If the threads could communicate, this kind of overlap would vanish indeed. Unfortunately, they don't and it's only a part of the issue anyway.

From taskmanager I can infer what's going on, and understand the process. This doesn't mean it's the best process around. But is does mean that very fundamental changes are required to quadruple speeds or better, and turn the simulation times referred to in my earlier posts to something more bearable. 

Throwing big bucks at this improvement is not on MY priority list. This will be different for anyone else, that's alright. Given all other info around, I just guess it's not on top of SM's list either. And - contraring to the assumptions in some posts above - there is at least some multithreading around already. Reassuring. These were my points on the multithreading / sim-improvement part of the debate as raised by Reinhold originally.

My points on the folds and wrinkles as raised by Reinhold as well were that these were caused by a relatively lowres mesh in a position which exceeded the limits for that resolution. Raising mesh resolution would make more extreme poses possible without the artifacts, but at some point they will re-occur. Relaxing cloth parameters did not make an improvement but raised calculation times considerably. I could see why and explained accordingly.

For now, I stop posting on folds, wrinkles and multithreading. Anyone else is welcome to step in, I keep being interested. Instead, I'm going to try to help Reinhold on his issue on the 0,0 bias in his drapes, to make him get his surgeons to work in the proper outfit.

To be continued...

- - - - - 

Usually I'm wrong. But to be effective and efficient, I don't need to be correct or accurate.

visit www.aRtBeeWeb.nl (works) or Missing Manuals (tutorials & reviews) - both need an update though


nruddock ( ) posted Wed, 03 November 2010 at 6:19 PM

Quote - If the threads could communicate, this kind of overlap would vanish indeed. Unfortunately, they don't and it's only a part of the issue anyway.

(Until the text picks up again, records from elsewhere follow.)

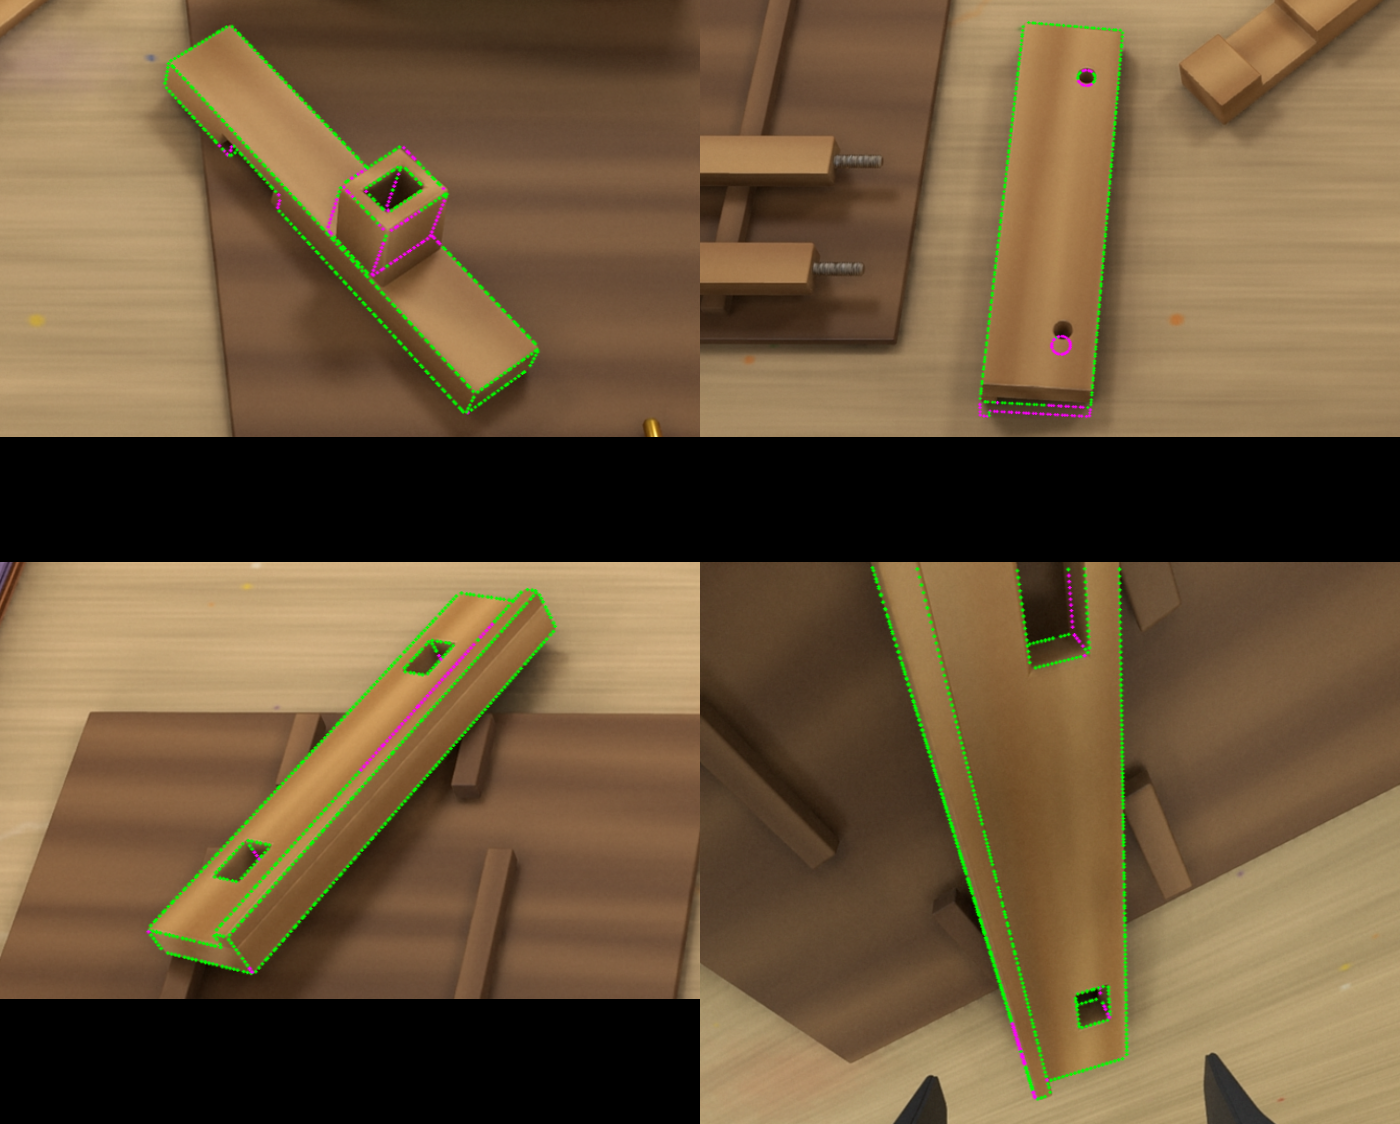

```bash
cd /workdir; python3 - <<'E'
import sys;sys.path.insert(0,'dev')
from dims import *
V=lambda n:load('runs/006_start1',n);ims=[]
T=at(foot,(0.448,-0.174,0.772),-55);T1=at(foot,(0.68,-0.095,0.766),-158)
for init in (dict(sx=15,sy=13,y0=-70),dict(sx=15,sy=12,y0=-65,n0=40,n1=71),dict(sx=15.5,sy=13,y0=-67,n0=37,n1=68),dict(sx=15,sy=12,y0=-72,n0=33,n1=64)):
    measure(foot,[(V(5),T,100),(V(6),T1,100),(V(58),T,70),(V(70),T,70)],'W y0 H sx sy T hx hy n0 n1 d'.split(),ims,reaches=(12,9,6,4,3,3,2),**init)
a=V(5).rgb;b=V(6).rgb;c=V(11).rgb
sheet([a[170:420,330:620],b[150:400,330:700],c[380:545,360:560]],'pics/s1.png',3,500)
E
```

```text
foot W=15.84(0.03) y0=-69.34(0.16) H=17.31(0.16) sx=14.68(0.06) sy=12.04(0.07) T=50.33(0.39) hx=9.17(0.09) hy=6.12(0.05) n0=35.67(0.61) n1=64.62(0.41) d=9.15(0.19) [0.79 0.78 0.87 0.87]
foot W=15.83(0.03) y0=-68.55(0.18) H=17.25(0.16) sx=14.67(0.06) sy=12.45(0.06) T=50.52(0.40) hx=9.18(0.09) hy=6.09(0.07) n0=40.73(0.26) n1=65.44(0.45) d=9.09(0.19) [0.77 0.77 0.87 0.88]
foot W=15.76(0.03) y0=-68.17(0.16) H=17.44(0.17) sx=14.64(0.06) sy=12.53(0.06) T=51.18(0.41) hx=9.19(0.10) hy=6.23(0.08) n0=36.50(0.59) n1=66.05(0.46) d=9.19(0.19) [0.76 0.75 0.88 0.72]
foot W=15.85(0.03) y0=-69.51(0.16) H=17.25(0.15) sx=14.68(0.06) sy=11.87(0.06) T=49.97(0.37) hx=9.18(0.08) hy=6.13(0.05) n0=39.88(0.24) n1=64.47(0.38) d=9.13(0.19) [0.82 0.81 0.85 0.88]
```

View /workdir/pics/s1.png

Of course the threads communicate, they have to, to exchange partial results for the chunk edges to be able to properly complete each step.
This is why there is a minimum chunk size below which parallelisation isn't efficient.
Bucket rendering is different because the optimal sizing is driven more by memory considerations rather than the need to exchange edge results efficiently (if that's done at all).